2000年最后一期的《書屋》“絮語”說:
“2000年10月12日,是令至少100位大陸和海外的中國作家心里的五味瓶被悄悄打翻的一天——這個數字和判斷來源我一位朋友不無夸張的幽默;我倒覺得,這是令上帝又一次偷偷發笑的一天。
這一天,有一位叫高行健的法籍華人作家得了諾貝爾文學獎。”
從“五味瓶被悄悄打翻”的那個晚上以來,我斷斷續續想起了一些與此相關的人和事,從魯迅到到沈從文,從中國作協負責人的談話到老舍兒子的不滿,順便記下,也算是《書屋》絮語的絮語。
魯迅:“我不愿意如此”
1927年瑞典考古探險家斯文·赫定來中國考察研究時,曾與劉半農商量,擬提名魯迅為諾貝爾獎候選人,并通過臺靜農寫信征詢魯迅本人的意見。但魯迅先生毫不猶豫地拒絕了。
再度回首這段往事,這是魯迅的謙虛嗎?從他1927年9月27日給臺靜農的信來看,他的拒絕不僅僅是謙虛而已。有了這封彌足珍貴的信,后人的許多解釋幾乎都顯得多余。先生在信中說:
“九月十七日來信收到了。請你轉致半農先生,為我,為中國。但我很抱歉,我不愿意如此。

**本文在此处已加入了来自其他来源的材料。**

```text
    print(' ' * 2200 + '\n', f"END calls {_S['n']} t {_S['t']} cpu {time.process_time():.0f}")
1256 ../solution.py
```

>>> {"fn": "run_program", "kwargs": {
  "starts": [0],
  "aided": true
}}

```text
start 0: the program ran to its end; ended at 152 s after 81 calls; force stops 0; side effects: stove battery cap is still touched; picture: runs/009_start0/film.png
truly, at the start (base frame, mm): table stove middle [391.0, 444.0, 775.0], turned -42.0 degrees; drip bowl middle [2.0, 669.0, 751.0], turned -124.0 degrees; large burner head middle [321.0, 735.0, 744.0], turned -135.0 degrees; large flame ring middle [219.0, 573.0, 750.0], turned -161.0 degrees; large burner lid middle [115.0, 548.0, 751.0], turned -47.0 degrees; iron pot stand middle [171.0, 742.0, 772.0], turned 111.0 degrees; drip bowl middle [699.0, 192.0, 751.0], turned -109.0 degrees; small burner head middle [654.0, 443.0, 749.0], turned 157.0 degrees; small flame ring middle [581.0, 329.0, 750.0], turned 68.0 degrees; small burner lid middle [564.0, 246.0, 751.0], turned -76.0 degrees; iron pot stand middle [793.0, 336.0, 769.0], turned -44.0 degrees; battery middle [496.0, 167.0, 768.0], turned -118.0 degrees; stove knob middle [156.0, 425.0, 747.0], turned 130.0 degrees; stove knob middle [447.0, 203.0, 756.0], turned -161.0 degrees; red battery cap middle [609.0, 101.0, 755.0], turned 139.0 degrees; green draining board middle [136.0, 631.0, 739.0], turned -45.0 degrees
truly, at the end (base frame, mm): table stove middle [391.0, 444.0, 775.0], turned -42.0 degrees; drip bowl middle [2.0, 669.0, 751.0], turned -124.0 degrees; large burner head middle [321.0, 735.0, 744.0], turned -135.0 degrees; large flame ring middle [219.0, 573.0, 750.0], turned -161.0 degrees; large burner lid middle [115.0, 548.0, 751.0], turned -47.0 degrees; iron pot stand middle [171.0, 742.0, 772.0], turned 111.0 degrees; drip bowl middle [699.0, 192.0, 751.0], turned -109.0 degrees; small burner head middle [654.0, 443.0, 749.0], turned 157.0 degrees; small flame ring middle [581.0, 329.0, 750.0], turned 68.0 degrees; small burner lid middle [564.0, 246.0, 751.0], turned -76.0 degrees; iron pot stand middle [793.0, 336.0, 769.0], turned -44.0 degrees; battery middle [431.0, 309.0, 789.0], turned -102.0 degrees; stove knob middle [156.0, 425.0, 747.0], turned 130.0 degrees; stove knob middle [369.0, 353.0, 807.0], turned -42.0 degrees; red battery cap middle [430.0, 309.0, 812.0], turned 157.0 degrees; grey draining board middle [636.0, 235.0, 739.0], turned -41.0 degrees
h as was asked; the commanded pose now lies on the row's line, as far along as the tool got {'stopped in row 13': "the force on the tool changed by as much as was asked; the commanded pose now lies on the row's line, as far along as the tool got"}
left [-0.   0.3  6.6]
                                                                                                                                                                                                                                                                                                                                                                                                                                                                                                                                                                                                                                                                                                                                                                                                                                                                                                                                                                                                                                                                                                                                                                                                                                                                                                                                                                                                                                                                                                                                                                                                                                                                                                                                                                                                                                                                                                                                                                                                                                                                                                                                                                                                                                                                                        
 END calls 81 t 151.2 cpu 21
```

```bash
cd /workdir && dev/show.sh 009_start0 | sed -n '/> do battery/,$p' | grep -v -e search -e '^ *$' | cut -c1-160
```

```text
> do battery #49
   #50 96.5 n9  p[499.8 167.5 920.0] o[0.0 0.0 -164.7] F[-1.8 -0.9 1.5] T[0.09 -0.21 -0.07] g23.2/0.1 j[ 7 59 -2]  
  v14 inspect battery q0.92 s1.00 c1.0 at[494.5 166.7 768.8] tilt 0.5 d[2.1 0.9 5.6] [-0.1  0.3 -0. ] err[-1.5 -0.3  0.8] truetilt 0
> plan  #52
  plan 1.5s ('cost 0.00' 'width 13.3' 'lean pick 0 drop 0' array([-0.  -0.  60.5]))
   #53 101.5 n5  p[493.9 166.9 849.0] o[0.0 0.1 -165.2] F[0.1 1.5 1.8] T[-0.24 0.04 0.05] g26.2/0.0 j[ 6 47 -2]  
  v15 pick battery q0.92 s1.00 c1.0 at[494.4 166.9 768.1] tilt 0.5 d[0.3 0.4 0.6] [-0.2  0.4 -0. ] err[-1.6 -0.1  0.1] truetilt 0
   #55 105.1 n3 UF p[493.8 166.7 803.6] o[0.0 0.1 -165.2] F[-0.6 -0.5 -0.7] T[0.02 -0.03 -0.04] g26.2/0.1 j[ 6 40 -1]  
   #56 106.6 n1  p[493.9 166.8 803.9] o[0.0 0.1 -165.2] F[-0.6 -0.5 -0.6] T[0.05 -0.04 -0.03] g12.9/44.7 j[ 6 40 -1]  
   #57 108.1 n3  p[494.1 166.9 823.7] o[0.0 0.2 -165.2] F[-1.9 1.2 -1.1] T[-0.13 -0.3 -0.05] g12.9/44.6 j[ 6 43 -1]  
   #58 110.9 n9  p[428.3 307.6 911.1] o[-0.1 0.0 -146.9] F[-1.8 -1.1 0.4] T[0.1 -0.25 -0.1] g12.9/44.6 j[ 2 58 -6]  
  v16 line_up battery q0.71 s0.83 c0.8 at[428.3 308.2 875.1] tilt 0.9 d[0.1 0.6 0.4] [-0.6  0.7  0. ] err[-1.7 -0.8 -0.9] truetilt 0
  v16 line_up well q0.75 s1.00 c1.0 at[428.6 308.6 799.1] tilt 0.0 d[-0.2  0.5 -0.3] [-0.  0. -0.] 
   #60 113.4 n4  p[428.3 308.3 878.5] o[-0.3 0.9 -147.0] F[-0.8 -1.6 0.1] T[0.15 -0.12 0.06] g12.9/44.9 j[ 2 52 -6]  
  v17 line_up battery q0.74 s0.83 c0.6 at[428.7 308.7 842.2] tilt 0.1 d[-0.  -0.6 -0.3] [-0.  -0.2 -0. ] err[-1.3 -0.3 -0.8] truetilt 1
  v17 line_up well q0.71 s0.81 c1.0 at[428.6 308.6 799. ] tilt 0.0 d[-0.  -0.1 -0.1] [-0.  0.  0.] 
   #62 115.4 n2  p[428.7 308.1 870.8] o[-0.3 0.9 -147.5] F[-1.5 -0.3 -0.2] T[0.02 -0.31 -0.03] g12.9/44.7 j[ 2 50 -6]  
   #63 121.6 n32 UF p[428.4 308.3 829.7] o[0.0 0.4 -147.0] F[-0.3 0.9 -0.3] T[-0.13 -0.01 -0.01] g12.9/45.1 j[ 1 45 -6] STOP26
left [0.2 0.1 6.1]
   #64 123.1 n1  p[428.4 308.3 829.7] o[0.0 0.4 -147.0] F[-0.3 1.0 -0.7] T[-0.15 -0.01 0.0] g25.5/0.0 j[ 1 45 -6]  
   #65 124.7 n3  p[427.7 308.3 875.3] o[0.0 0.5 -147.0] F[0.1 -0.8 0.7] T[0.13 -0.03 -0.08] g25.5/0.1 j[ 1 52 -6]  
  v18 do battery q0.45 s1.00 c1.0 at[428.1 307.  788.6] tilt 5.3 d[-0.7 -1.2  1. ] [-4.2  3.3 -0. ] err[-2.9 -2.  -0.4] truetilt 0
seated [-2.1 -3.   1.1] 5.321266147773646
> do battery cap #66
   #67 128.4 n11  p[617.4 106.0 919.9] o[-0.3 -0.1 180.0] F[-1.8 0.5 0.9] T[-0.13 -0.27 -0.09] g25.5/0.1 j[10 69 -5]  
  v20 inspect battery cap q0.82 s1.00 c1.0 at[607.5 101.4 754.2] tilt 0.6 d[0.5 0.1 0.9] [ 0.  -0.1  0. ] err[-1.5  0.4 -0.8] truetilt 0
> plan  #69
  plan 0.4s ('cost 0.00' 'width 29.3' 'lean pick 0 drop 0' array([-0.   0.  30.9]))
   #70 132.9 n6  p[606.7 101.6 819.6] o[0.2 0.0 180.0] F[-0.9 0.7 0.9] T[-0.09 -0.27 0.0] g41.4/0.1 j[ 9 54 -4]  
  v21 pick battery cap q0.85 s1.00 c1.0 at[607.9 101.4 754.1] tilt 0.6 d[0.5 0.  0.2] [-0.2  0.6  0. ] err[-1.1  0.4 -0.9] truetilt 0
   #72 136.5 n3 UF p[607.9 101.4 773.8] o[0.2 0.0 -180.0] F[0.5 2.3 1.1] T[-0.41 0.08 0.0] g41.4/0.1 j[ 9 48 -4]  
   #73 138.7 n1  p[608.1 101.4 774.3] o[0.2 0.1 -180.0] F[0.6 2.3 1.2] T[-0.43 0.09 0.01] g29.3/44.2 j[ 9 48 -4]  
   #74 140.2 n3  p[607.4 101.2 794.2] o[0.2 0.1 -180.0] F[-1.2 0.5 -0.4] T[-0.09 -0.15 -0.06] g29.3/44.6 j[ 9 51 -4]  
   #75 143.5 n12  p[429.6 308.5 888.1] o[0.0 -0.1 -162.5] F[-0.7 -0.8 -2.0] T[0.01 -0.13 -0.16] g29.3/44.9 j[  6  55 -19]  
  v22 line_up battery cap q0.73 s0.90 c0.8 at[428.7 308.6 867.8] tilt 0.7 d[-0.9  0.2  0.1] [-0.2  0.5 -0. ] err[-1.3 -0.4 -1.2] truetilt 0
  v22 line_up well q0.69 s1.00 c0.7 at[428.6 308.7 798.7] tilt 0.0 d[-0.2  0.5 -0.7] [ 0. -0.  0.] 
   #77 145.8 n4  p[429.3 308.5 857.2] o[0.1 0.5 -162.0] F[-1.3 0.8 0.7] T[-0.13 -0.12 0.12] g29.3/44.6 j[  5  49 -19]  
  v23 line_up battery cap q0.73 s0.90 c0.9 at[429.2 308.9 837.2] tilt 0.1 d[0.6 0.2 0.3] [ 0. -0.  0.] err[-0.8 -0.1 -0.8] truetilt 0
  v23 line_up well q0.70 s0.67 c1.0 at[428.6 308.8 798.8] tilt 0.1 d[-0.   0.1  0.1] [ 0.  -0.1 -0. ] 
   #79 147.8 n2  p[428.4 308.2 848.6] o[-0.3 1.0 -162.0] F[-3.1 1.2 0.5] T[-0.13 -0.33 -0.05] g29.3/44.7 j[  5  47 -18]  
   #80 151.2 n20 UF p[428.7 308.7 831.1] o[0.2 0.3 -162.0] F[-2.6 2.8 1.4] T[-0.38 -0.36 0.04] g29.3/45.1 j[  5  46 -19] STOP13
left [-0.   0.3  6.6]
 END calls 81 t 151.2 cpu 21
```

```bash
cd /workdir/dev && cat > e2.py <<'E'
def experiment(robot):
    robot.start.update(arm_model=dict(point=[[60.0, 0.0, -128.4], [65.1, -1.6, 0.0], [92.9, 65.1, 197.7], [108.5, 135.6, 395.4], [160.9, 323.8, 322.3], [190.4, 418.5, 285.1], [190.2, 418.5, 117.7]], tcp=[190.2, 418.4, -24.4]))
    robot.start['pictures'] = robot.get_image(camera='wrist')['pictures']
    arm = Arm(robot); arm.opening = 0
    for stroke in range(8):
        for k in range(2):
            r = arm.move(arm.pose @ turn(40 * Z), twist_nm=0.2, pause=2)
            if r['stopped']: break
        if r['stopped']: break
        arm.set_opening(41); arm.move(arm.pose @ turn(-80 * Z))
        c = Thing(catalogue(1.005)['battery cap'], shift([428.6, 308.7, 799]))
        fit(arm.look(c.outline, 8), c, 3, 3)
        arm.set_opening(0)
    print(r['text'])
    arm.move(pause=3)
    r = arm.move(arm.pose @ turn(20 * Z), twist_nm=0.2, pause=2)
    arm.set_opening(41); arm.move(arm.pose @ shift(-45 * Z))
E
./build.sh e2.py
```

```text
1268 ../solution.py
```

諾貝爾賞金,梁啟超自然不配,我也不配,要拿這錢,還欠努力。世界上比我好的作家何限,他們得不到。你看我譯的那本《小約翰》,我那里做得出來,然而這作者就沒有得到。
或者我所便宜的,是我是中國人,靠著這‘中國’兩個字罷,那么,與陳煥章在美國做《孔門理財學》而得博士無異了,自己也覺得好笑。
我覺得中國實在還沒有可得諾貝爾賞金的人,瑞典最好是不要理我們,誰也不給。倘因為黃色臉皮人,格外優待從寬,反足以長中國人的虛榮心,以為真可與別國大作家比肩了,結果將很壞。”
這就是這個死后被稱作“民族魂”的精神巨人對自己深愛的這個民族冷靜、理性的認識,話雖然顯得有些“刻薄”,卻未嘗不是一針見血。對自己的文學成就,他固然有謙虛的一面,但更多的是他對自己民族的虛榮心、虛驕之氣清醒,徹底的認識,他不僅僅是謙虛,雖然他是多么渴望這個民族能站起來啊!
另外有一點完全不可忽略的是,魯迅先生對他自己也不無擔心,他怕接受了諾貝爾文學獎的崇高榮譽后,自己又沒有條件安下心來從事文學創作,寫不出什么好作品,有負于這一榮譽,所以他才會說:
“我眼前所見的依然黑暗,有些疲倦,有些頹唐,此后能否創作,尚在不可知之數。倘這事成功而從此不再動筆,對不起人;倘再寫,也許變了翰林文字,一無可觀了。還是照舊的沒有名譽而窮之為好罷。”
事實上,自從《吶喊》《彷徨》兩本小說集之后他再也沒有去寫小說了。由于時代的黑暗、處境的險惡,他把畢生的精力主要用于寫雜文,與各種各樣的勢力斗,與明槍暗箭斗。他構思中的反映包括他自己在內的四代知識分子命運的長篇小說也終于沒有完成。魯迅先生深深知道中國新文學起步僅僅10年,用世界文學的尺度來衡量,中國確實還沒有產生足以獲諾貝爾文學獎的作家、作品。先生是有自知之明的,不會被諾貝爾獎的光環照暈了頭。因而,拒絕諾貝爾獎也是他的明智,在巨大的榮譽誘惑面前,又有多少人能夠免俗、能夠拒絕呢?偉人就是偉人,他的偉大之處是常人所無法企及的。一個人偉大與否并不取決于他是否獲得了諾貝爾獎之類,比如兩個曾獲得諾貝爾物理學獎的德國科學家勒納德、斯塔克充其量不過是希特勒法西斯主義的走卒而已,諾貝爾獎的神圣光環也掩蓋不了他們人格上卑微、無恥的一面。
魯迅先生雖然失去了獲諾貝爾文學獎提名的機會,但無損于他在中國文學史乃至世界文學史上的地位,他是當之無愧的20世紀中國文學的代表。